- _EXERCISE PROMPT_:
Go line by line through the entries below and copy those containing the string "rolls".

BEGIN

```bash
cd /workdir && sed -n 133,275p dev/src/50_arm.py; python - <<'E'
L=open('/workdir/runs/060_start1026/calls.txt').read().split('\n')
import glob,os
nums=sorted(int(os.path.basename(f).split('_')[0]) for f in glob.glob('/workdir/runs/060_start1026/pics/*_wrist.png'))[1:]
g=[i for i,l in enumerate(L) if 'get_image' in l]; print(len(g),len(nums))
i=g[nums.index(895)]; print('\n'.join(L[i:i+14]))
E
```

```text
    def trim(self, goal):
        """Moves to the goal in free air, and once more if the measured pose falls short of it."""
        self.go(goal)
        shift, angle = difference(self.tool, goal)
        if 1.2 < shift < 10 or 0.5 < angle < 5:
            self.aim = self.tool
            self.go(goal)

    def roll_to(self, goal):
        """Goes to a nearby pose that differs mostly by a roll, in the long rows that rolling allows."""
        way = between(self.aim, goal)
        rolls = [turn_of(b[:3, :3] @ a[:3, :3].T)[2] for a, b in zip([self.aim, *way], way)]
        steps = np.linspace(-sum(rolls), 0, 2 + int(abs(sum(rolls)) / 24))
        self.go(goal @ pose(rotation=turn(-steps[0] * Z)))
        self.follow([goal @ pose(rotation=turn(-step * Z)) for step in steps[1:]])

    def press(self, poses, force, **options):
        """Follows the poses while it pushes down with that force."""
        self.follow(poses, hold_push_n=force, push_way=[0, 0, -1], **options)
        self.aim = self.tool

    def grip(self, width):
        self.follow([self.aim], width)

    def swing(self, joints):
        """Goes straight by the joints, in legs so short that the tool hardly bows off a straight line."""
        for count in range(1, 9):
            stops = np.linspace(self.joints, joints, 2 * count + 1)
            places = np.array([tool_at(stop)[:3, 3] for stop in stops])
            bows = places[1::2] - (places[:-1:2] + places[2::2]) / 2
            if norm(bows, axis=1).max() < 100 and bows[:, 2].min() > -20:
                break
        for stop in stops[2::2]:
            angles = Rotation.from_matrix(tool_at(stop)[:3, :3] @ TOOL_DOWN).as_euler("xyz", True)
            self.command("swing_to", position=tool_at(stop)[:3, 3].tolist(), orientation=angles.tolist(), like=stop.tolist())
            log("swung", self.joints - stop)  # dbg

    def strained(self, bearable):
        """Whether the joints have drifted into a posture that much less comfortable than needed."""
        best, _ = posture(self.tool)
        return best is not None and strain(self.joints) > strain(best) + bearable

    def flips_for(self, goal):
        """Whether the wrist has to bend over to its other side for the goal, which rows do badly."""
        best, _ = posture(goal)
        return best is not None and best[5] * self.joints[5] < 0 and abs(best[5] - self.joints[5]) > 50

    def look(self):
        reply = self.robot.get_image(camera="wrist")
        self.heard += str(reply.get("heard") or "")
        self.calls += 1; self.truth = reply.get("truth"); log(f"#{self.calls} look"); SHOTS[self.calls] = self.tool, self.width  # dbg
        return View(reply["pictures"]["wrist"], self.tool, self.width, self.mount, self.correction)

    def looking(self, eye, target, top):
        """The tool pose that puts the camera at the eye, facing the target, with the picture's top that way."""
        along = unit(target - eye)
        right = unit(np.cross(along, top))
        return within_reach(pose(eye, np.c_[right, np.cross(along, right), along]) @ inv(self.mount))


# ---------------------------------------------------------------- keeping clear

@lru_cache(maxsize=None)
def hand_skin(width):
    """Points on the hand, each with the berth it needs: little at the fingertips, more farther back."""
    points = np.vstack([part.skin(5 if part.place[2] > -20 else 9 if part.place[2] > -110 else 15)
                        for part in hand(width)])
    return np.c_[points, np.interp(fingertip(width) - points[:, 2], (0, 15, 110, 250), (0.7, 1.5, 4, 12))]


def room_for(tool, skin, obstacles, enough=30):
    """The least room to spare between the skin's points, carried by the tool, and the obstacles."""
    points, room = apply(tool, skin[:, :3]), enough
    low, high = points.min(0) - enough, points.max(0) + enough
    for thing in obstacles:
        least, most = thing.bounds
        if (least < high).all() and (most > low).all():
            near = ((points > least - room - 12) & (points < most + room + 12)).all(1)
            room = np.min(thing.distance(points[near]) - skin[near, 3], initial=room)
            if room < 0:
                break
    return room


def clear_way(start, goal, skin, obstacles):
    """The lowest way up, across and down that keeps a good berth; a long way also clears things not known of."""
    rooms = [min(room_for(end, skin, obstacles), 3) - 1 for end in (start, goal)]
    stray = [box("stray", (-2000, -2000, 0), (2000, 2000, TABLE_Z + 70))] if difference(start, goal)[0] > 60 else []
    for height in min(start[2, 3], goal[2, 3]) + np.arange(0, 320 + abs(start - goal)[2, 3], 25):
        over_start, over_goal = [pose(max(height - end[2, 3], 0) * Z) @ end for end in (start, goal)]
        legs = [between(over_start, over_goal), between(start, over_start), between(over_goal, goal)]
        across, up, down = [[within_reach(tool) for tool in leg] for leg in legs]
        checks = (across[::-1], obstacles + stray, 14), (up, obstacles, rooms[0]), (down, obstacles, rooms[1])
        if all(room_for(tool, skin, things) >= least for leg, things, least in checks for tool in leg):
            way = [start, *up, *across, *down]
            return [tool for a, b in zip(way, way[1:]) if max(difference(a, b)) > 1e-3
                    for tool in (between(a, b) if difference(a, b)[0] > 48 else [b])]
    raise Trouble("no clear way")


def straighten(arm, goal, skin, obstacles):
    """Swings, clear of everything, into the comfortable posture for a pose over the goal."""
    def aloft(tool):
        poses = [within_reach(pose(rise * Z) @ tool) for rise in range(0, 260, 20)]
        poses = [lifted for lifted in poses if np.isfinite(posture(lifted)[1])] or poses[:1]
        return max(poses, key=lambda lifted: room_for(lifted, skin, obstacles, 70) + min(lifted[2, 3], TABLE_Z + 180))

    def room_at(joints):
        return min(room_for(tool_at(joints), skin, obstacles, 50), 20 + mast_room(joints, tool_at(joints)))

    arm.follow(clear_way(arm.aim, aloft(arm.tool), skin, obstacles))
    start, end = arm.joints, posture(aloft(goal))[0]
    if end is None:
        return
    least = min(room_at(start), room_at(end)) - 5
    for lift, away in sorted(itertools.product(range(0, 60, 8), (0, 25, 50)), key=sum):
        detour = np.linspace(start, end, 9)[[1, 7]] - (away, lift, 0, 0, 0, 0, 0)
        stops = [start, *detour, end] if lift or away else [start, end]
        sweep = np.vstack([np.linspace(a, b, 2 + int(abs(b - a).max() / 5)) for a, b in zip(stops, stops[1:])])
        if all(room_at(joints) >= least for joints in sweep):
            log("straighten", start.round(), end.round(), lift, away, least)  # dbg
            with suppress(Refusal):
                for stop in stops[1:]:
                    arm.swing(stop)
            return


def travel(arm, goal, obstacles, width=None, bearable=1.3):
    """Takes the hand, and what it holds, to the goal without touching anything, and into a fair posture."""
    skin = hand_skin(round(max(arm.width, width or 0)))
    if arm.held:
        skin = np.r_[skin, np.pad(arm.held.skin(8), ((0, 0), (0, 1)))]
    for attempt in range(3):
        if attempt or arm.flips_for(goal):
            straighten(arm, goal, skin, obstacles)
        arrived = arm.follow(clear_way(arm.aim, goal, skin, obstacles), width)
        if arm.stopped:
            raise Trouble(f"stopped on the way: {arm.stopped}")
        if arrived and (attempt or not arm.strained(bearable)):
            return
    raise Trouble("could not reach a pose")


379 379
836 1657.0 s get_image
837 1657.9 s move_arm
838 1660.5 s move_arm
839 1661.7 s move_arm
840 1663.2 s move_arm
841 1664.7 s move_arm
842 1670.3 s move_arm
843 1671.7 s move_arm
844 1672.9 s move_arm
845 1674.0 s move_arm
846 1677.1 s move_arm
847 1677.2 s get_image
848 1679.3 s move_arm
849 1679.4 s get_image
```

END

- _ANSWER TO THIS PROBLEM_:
        rolls = [turn_of(b[:3, :3] @ a[:3, :3].T)[2] for a, b in zip([self.aim, *way], way)]
        steps = np.linspace(-sum(rolls), 0, 2 + int(abs(sum(rolls)) / 24))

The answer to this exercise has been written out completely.